Cemex Latin American Holdings - February 2019


Cemex Latin American Holdings saw turnover recover by 5.4 per cent to US$14,374.6m, and to virtually the same level it had two years previously, but EBITDA was 0.6 per cent lower at US$2557.9m, with the margin coming down from 5.6 to 5.2 per cent. The trading profit deteriorated by 6.9 per cent to US$1420.5m and after a 64 per cent decline in financial expenses to US$63.6m and other items, the pretax profit recovered by 11 per cent to US$805.3m. After tax and minorities, the net attributable profit was 32.6 per cent higher at US$543.4m. The net debt was 8.7 per cent lower at US$805m.

The cement volume declined by 6.8 per cent to 6.65Mt and domestic deliveries of grey cement came down by 6.2 per cent to 5.86Mt. Aggregates shipments were 10.3 per cent lower at 6.26Mt and ready-mixed concrete deliveries down by 10.5 per cent to 2.60Mm³. The number of employees declined by a further 5.4 per cent to 4067.

In Colombia, the biggest single market, turnover declined by 7.4 per cent to US$524m and EBITDA dropped by a further 15.9 per cent, following the 47.3 per cent the previous day, to US$95m. Domestic cement deliveries were again six per cent lower but showed a four per cent recovery in the final quarter. Aggregates shipments fell by 14 per cent and ready-mixed concrete deliveries came down by 11 per cent. The price of cement recovered by a marginal two per cent in local currency and by one per cent in US dollar terms. Aggregates prices were stable and also in ready-mixed concrete. 

In Panama turnover declined by 17 per cent to US$222m and EBDITA came down by 41 per cent to US$64m. Domestic cement deliveries came down by 18 per cent recovery, again with a weaker the final quarter. The cement operations also had to deal with a strike among construction workers. Aggregates shipments declined by eight per cent in the year and rose to 10 per cent in the final quarter with prices up by one per cent over the year, but by eight per cent in the final quarter. Ready-mixed concrete deliveries were 15 per cent lower over the period, but by a more modest four per cent lower in the final quarter with the average price being off by seven per cent.

In Costa Rica the turnover eased by seven per cent to US$139m while EBITDA declined by 15 per cent to US$45m and the margin declined from 35.7 per cent to 30 per cent.

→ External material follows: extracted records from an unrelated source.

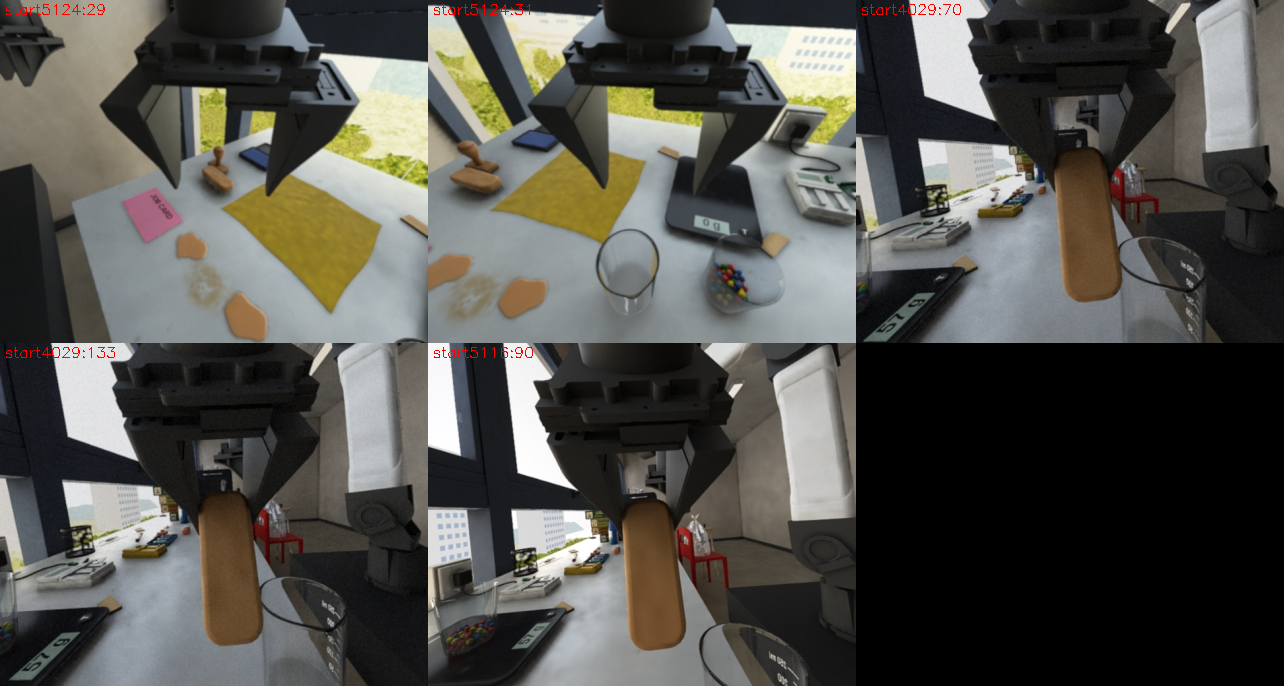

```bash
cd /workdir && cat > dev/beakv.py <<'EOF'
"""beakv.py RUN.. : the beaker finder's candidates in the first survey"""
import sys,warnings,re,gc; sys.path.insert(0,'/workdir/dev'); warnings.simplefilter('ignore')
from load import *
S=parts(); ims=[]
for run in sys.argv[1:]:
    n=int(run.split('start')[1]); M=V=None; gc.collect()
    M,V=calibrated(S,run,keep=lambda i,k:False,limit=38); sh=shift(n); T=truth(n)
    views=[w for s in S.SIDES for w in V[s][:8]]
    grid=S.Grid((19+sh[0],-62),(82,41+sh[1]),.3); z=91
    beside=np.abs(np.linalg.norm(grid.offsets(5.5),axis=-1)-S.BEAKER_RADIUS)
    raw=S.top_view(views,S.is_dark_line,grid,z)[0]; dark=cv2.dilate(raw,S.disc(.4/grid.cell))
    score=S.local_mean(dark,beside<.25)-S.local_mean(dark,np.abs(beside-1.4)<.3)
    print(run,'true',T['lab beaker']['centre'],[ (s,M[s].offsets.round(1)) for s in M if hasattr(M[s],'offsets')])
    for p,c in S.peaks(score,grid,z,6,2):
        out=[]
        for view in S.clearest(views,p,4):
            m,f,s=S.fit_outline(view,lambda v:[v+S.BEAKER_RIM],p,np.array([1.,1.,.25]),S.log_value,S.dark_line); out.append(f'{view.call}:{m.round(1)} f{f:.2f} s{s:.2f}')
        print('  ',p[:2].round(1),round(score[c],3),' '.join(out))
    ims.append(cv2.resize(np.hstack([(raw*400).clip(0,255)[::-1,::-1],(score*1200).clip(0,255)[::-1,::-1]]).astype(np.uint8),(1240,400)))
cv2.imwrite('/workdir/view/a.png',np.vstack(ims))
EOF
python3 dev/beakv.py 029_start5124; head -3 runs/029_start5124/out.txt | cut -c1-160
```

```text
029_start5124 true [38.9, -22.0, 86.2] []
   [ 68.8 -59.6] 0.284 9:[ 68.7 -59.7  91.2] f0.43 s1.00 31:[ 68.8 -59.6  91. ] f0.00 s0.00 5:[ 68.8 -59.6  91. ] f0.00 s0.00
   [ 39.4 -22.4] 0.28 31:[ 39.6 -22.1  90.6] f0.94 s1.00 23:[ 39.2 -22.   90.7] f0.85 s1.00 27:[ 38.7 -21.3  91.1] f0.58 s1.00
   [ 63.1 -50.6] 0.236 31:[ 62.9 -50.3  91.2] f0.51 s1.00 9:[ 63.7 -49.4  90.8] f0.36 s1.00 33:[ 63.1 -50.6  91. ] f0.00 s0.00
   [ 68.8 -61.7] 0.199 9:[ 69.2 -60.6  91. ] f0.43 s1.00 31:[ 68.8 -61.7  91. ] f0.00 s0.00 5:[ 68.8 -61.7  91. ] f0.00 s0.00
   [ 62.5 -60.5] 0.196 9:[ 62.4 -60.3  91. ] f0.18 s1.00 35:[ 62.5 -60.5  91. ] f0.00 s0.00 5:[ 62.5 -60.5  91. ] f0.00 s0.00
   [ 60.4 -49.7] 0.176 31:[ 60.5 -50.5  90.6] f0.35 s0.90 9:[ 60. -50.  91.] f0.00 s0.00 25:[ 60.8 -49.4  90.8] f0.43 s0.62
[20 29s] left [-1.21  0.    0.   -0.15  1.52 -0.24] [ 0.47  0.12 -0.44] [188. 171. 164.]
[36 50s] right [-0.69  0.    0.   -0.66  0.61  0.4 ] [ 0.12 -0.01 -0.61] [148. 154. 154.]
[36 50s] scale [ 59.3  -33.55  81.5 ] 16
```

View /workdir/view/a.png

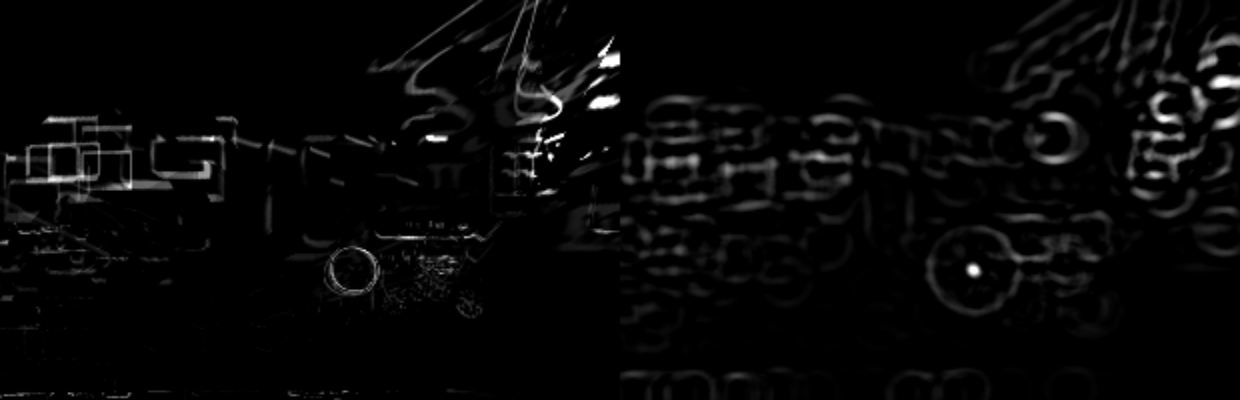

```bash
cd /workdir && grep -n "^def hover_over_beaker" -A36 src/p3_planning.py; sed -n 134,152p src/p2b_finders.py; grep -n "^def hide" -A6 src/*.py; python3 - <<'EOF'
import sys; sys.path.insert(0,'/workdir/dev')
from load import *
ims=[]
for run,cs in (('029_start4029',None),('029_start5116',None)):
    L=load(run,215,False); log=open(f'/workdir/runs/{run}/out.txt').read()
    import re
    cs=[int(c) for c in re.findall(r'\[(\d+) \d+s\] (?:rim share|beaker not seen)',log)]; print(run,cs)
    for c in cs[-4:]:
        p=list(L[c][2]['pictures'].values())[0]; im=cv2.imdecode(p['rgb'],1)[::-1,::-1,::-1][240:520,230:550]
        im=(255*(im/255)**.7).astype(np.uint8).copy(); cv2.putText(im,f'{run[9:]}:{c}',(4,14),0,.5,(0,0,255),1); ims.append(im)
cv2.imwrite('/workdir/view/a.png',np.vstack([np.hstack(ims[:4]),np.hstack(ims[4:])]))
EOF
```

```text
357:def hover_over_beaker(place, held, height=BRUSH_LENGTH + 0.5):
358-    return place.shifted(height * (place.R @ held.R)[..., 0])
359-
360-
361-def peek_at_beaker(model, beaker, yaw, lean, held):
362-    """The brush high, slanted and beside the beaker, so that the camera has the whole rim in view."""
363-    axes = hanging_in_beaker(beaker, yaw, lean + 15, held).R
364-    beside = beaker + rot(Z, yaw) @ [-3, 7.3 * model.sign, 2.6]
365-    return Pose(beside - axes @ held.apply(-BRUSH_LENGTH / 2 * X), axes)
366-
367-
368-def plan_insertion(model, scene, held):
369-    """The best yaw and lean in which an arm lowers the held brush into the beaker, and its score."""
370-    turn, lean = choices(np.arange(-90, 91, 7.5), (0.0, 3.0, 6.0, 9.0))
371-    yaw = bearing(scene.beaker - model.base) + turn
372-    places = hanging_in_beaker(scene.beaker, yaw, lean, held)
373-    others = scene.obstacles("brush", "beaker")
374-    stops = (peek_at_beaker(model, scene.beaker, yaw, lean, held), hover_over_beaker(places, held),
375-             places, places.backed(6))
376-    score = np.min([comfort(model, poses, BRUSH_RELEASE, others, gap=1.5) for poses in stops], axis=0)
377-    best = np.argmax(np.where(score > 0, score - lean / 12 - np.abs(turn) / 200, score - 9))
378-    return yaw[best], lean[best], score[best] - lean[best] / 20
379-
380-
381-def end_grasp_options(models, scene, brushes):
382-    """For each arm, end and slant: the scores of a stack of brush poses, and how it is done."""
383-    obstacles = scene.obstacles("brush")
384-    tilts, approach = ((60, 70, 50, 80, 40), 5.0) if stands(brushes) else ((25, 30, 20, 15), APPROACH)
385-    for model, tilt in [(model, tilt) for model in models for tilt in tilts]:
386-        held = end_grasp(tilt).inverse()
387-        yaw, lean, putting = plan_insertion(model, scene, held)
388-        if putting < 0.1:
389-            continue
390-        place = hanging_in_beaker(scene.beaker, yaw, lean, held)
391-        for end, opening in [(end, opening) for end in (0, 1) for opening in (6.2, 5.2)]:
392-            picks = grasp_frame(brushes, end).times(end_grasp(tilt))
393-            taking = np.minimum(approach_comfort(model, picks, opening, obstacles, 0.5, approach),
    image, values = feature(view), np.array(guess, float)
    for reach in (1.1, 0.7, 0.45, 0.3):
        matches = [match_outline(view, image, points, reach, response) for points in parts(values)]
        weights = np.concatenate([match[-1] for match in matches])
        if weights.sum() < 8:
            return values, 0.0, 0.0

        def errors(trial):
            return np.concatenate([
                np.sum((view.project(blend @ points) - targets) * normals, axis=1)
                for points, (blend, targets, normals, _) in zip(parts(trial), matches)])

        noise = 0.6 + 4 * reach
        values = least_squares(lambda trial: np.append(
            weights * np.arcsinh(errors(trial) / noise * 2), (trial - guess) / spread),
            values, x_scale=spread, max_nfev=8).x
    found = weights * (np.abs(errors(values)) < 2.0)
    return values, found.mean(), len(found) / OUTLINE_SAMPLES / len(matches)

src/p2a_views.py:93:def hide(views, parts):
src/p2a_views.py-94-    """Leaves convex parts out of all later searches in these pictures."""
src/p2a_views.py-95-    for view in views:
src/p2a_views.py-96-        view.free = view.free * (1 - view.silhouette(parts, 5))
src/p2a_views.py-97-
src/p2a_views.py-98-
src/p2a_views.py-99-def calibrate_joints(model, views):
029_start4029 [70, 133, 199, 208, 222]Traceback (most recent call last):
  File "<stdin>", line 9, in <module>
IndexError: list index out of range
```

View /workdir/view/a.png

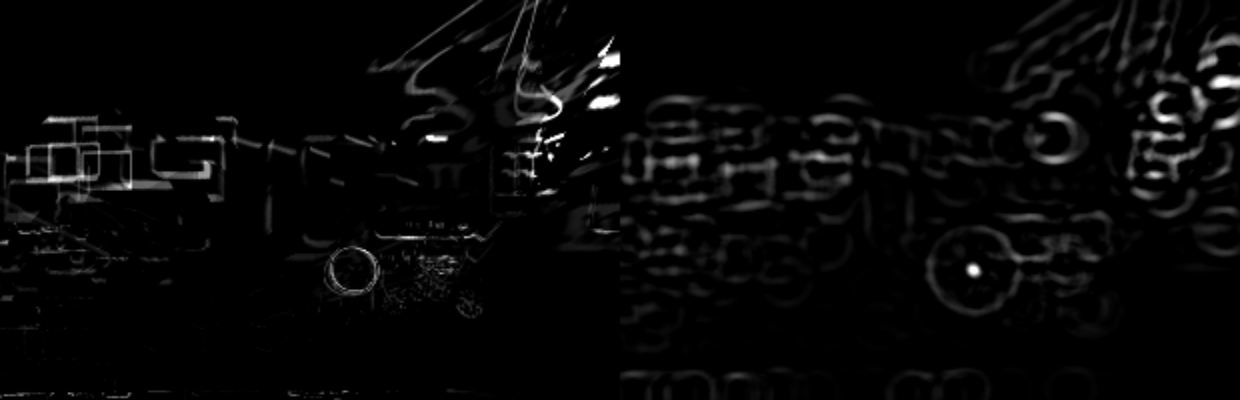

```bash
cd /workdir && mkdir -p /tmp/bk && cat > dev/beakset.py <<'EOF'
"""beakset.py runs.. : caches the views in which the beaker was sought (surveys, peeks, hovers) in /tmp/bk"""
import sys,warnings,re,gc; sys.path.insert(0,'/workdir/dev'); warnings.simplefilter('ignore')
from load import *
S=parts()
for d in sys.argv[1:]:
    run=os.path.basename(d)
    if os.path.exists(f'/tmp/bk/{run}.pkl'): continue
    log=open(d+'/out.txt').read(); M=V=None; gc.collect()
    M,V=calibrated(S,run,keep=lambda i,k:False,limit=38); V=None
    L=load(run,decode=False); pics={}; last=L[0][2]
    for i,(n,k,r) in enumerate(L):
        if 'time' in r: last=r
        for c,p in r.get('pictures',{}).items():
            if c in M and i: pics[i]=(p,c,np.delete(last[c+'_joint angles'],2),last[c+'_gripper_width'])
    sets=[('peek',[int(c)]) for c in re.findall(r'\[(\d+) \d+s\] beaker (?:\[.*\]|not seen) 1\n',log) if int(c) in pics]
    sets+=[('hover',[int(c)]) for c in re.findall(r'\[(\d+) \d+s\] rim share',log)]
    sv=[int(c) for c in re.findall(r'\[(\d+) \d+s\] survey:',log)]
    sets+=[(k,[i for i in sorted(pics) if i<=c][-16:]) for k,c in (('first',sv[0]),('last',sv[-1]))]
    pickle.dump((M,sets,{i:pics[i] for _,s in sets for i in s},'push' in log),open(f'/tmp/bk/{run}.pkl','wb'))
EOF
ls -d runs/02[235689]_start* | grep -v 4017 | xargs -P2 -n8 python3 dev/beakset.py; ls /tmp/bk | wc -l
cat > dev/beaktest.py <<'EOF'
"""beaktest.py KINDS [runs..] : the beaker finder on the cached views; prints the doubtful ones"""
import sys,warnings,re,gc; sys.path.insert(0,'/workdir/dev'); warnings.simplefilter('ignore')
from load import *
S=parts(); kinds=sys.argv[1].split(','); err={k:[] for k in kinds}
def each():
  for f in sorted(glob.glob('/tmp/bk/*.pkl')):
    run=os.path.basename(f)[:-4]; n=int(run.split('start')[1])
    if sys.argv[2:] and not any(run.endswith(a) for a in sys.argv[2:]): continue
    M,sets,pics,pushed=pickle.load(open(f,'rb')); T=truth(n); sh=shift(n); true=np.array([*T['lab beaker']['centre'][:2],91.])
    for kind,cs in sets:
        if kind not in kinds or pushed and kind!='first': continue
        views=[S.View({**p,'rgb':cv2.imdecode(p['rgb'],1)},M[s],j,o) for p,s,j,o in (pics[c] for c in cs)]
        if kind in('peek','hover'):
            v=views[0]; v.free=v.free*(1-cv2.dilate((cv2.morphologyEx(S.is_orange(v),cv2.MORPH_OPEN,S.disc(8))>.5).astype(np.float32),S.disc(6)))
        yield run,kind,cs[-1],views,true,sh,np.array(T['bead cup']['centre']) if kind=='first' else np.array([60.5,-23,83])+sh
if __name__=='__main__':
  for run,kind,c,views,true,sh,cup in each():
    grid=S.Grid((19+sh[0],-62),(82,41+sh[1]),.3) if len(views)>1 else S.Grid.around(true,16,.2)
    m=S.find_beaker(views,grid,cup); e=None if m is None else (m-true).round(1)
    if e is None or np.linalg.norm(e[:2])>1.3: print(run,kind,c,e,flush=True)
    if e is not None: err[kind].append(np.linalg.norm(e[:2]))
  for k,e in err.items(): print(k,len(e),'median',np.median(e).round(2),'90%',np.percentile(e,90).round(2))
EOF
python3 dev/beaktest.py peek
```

Domestic cement deliveries were ahead by one per cent, but the price in US dollar terms was lower, more notably so in dollar terms. Aggregates shipments were ahead by a further nine per cent, but the average price claimed by just over 11 per cent, while ready-mixed concrete deliveries improved by eight per cent and prices improved by five per cent. 

Elsewhere in the region, which includes Nicaragua, Guatemala and El Salvador, turnover was four per cent lower at US$239m and EBITDA came off by 15 per cent to US$74m. Cement volumes declined by two per cent but rose by four per cent in the final quarter, while prices were again broadly stable. Aggregates volumes declined by 23 per cent following the previous year’s sharp rise while prices were again lower, while ready-mixed concrete volumes were just one per cent down, while prices were just somewhat lower.